Horse - is usually cheerful, and popular. There is quick wit, and an undercurrent of raw sex-appeal. He/she is a seeker of adventure at heart, and has a strong desire for independence. As you can imagine, it is not easy for a Horse to stay in a relationship, and most go in and out quite a lot. There is an impetuousness here which can be quite charming, but at worst the Horse is inconsistent, and has an explosive temper.
Sheep - is caring, even to the point of being easily taken in by the sob stories of others. There is a strong artistic streak, and the Sheep is known for his/her creativity. On the outside he/she can appear subdued, and shy, but inside there is a determination that can be unshaking and passionate. He/she instinctively knows how to placate or evade enemies. Negatively, he/she is overly theatrical, pessimistic, or withdrawn.
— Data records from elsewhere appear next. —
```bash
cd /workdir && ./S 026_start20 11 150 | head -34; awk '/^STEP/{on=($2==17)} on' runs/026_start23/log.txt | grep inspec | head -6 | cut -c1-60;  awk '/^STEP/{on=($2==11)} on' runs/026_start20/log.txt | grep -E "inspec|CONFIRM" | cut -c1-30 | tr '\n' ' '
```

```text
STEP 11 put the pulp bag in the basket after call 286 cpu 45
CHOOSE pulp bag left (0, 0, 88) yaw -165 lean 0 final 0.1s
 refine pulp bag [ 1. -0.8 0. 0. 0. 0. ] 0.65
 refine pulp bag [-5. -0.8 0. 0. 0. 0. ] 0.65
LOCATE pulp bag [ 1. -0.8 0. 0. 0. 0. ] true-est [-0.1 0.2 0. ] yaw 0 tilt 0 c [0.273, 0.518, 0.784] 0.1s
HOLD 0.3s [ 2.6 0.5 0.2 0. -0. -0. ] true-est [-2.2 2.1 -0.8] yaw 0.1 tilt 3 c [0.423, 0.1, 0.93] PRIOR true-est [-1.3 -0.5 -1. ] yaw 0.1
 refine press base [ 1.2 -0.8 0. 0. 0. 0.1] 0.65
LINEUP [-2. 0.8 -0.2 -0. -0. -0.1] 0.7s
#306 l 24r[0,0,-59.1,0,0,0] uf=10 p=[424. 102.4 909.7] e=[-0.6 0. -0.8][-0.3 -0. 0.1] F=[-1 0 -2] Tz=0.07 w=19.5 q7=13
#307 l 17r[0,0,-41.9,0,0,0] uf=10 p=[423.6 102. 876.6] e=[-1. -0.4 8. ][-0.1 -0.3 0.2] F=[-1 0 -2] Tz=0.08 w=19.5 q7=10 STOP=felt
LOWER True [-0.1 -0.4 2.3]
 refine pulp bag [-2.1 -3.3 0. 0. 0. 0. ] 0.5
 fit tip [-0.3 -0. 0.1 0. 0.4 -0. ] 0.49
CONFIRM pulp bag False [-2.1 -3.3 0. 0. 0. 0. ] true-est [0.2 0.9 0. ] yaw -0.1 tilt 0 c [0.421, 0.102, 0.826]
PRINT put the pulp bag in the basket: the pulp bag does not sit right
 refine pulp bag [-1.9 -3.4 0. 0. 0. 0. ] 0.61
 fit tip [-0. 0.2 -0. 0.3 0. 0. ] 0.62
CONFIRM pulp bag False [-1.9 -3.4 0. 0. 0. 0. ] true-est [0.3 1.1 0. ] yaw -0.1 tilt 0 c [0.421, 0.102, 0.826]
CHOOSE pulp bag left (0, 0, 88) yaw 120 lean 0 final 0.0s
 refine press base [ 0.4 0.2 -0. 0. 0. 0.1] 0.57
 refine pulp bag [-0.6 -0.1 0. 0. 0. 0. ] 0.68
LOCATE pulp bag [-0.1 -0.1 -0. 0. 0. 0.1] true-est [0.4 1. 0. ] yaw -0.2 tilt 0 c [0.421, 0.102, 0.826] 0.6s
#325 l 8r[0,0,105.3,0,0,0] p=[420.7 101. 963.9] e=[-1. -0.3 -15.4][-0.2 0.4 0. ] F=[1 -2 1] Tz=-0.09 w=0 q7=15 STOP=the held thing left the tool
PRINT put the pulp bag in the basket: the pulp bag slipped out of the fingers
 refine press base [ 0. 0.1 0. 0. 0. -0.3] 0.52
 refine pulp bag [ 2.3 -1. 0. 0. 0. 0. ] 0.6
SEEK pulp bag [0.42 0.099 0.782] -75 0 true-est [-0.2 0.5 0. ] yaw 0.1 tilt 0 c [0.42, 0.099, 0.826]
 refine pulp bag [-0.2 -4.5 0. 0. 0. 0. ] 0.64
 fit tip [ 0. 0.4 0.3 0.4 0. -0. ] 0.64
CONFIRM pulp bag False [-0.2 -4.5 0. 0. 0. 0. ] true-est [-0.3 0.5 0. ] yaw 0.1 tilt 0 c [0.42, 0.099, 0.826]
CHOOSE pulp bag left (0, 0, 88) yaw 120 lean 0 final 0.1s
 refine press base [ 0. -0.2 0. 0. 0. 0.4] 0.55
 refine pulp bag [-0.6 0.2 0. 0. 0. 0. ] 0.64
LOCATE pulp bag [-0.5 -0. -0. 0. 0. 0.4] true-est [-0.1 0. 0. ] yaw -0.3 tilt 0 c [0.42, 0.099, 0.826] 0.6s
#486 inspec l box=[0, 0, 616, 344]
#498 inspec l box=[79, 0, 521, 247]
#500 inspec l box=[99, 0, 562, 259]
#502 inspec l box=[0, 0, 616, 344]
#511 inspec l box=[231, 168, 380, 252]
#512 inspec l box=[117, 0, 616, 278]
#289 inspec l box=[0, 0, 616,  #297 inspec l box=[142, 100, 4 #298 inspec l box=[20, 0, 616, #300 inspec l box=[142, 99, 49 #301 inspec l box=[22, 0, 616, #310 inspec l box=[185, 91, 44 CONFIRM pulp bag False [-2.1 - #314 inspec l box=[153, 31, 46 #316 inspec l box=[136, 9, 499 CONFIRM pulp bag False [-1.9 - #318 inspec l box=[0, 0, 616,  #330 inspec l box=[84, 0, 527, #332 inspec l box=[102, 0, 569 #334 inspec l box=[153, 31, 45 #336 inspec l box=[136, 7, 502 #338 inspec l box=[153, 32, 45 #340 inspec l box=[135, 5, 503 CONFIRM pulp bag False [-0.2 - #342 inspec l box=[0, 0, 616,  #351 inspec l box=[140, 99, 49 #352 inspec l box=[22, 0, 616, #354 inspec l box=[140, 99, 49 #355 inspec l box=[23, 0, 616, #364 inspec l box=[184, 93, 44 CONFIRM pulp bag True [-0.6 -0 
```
Monkey - is the most inventive, improvisational sign of the twelve, quick witted and clever. He/she is versatile, and a learns quickly, and makes an excellent mimic, or actor/actress. Many have equated the Monkey with the Western sign Gemini, because they are both known for their childlike curiosity and joy. Negatively, he/she tends to have a superiority complex about his/her mind and cleverness.
Rooster - can be quite assertive, and self-assured, and just like the image of the barnyard animal, usually struts around with pride in his/her appearance. They are eccentric, though, moreso than the other eleven put together. It seems there are two types: those that are very talkative, and those that are the watchers, seeing right through people. When negative, you find him/her to be very opinionated, or with delusions of grandeur.
Dog - is loyal, with a passion for justice and fairplay. Rarely demanding, usually friendly and unpretentious, the Dog seems to have friends everywhere. Of course, it doesn't hurt that there is an inherent sex appeal, too. When there is trouble, call your Dog friend and he/she won't be able to resist helping you out. At worst he/she worries too much, is obstinate and unbending.
Boar - seeks peace and harmony, and prefers to let fights die down rather than fueling them. If there must be a fight, a Boar fights fair. He/she is truly the 'nice guy', simple, honest and trustworthy. Yet the Boar is also known to avidly pursue pleasure, and must be careful to avoid excess. He/she is a good listener, and non-judgmental. At worst, the pursuit of pleasure can become obsessive, and has a great difficulty saying 'No'.